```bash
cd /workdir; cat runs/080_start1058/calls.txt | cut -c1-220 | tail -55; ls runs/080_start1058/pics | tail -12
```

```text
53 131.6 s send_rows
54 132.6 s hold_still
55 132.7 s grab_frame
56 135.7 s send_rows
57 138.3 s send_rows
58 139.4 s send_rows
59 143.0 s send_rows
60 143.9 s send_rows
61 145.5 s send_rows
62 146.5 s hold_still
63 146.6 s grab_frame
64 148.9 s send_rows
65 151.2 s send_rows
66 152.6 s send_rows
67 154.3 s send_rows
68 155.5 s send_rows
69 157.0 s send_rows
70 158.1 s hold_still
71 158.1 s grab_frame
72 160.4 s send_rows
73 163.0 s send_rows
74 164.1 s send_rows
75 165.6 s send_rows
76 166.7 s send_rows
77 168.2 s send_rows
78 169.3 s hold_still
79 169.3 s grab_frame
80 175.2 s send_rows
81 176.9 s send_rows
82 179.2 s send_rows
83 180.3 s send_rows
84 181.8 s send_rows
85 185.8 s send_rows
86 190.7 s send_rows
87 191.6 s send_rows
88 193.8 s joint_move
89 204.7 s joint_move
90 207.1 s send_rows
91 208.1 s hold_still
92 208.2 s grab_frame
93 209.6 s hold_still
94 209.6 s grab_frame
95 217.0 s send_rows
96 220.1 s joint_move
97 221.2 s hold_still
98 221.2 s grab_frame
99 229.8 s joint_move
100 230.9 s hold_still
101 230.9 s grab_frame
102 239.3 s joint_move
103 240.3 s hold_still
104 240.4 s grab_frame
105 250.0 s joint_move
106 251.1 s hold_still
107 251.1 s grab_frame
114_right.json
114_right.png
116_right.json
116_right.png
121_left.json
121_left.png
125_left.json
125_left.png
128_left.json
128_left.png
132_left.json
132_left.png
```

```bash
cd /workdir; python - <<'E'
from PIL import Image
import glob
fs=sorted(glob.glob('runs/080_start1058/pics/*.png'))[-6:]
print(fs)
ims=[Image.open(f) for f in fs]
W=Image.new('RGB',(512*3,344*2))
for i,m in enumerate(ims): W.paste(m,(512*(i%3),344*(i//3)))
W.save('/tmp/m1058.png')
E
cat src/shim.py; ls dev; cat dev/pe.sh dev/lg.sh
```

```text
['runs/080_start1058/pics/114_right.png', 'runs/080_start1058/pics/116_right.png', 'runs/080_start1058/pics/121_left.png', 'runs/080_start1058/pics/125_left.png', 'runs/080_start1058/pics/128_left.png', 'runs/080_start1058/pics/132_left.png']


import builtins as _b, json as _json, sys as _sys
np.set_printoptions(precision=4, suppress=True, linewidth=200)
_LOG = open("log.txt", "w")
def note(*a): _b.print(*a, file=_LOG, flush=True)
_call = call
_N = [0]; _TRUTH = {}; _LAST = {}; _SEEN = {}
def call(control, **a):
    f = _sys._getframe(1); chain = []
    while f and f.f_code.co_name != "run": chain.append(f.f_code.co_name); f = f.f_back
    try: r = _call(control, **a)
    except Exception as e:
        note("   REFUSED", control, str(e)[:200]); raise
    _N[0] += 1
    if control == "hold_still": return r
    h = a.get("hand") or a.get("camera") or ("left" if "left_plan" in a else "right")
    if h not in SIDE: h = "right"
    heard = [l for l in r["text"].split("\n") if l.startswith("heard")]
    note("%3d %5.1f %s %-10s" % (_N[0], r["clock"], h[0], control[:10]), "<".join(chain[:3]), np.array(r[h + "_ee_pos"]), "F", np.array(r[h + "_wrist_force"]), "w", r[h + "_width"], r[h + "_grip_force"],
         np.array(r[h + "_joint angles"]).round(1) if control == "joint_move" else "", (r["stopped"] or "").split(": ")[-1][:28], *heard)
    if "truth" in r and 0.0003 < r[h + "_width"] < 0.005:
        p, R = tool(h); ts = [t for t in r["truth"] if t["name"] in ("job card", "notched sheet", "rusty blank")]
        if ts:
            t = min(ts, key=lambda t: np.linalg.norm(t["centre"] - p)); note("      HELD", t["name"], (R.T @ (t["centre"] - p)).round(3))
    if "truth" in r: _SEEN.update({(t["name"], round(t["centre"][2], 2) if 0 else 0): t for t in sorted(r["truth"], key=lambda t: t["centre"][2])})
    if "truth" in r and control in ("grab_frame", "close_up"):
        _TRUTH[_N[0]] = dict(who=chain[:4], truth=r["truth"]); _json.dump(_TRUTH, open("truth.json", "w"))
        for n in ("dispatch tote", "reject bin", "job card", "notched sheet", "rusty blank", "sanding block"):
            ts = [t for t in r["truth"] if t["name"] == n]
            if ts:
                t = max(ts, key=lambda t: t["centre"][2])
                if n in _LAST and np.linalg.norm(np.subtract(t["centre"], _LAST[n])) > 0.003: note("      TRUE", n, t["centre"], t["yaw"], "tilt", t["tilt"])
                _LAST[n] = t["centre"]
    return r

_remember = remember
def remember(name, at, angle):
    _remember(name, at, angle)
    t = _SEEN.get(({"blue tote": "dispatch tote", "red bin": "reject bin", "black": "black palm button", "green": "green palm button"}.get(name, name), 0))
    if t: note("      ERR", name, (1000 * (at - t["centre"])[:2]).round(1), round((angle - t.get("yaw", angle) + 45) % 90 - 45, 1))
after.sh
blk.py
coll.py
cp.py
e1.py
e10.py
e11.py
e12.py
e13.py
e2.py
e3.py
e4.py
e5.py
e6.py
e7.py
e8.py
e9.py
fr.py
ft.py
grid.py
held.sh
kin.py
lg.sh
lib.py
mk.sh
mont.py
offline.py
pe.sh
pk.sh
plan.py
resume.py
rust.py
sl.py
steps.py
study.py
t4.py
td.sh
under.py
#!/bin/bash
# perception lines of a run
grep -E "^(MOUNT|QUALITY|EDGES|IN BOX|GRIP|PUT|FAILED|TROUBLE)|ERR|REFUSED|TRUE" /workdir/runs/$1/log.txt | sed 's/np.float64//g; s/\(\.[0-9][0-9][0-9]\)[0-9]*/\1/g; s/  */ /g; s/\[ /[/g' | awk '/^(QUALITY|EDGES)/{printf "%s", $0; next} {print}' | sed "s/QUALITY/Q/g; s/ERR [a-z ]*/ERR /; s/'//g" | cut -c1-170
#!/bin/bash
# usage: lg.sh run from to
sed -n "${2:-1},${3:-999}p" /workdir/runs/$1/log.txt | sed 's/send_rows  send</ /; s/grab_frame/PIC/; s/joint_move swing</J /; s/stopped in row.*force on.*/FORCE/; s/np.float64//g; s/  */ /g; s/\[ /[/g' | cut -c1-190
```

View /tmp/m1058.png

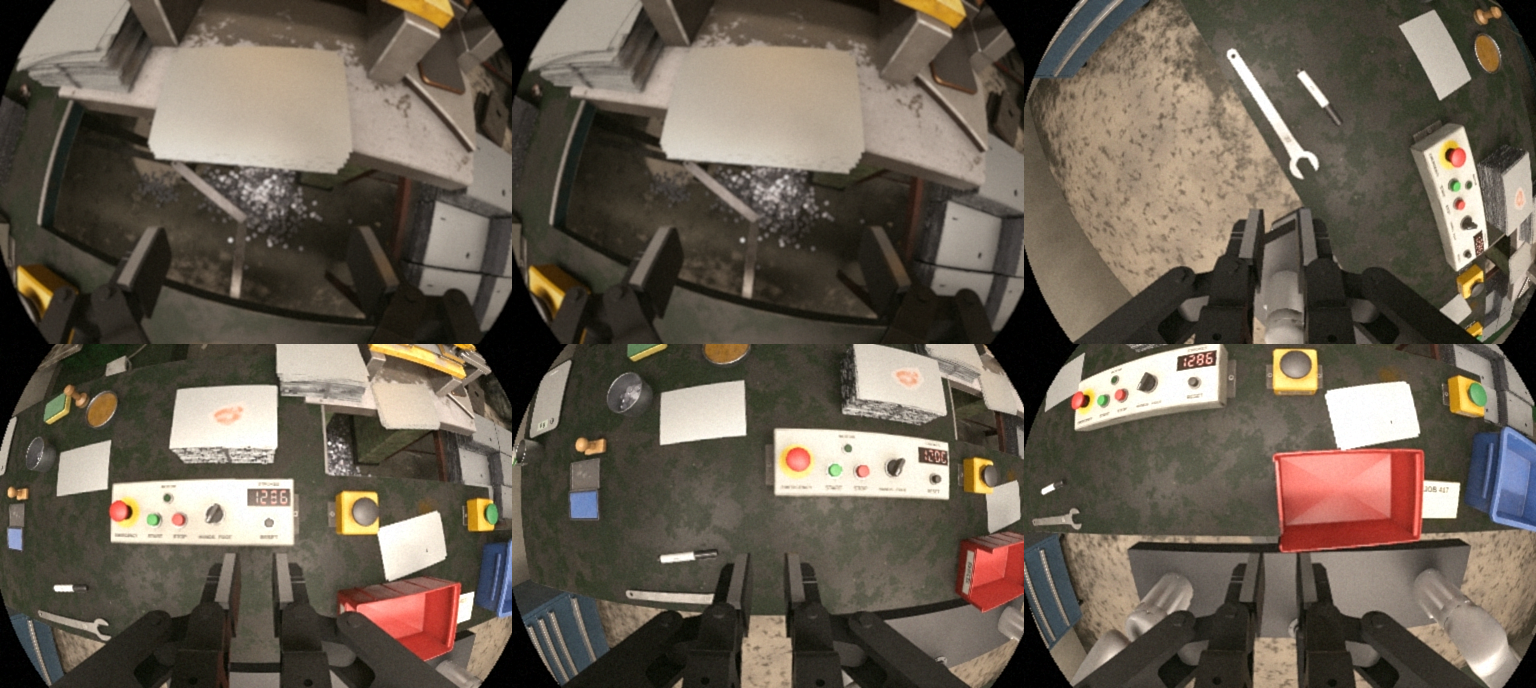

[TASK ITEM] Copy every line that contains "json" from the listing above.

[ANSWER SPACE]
114_right.json
116_right.json
121_left.json
125_left.json
128_left.json
132_left.json
import builtins as _b, json as _json, sys as _sys
        _TRUTH[_N[0]] = dict(who=chain[:4], truth=r["truth"]); _json.dump(_TRUTH, open("truth.json", "w"))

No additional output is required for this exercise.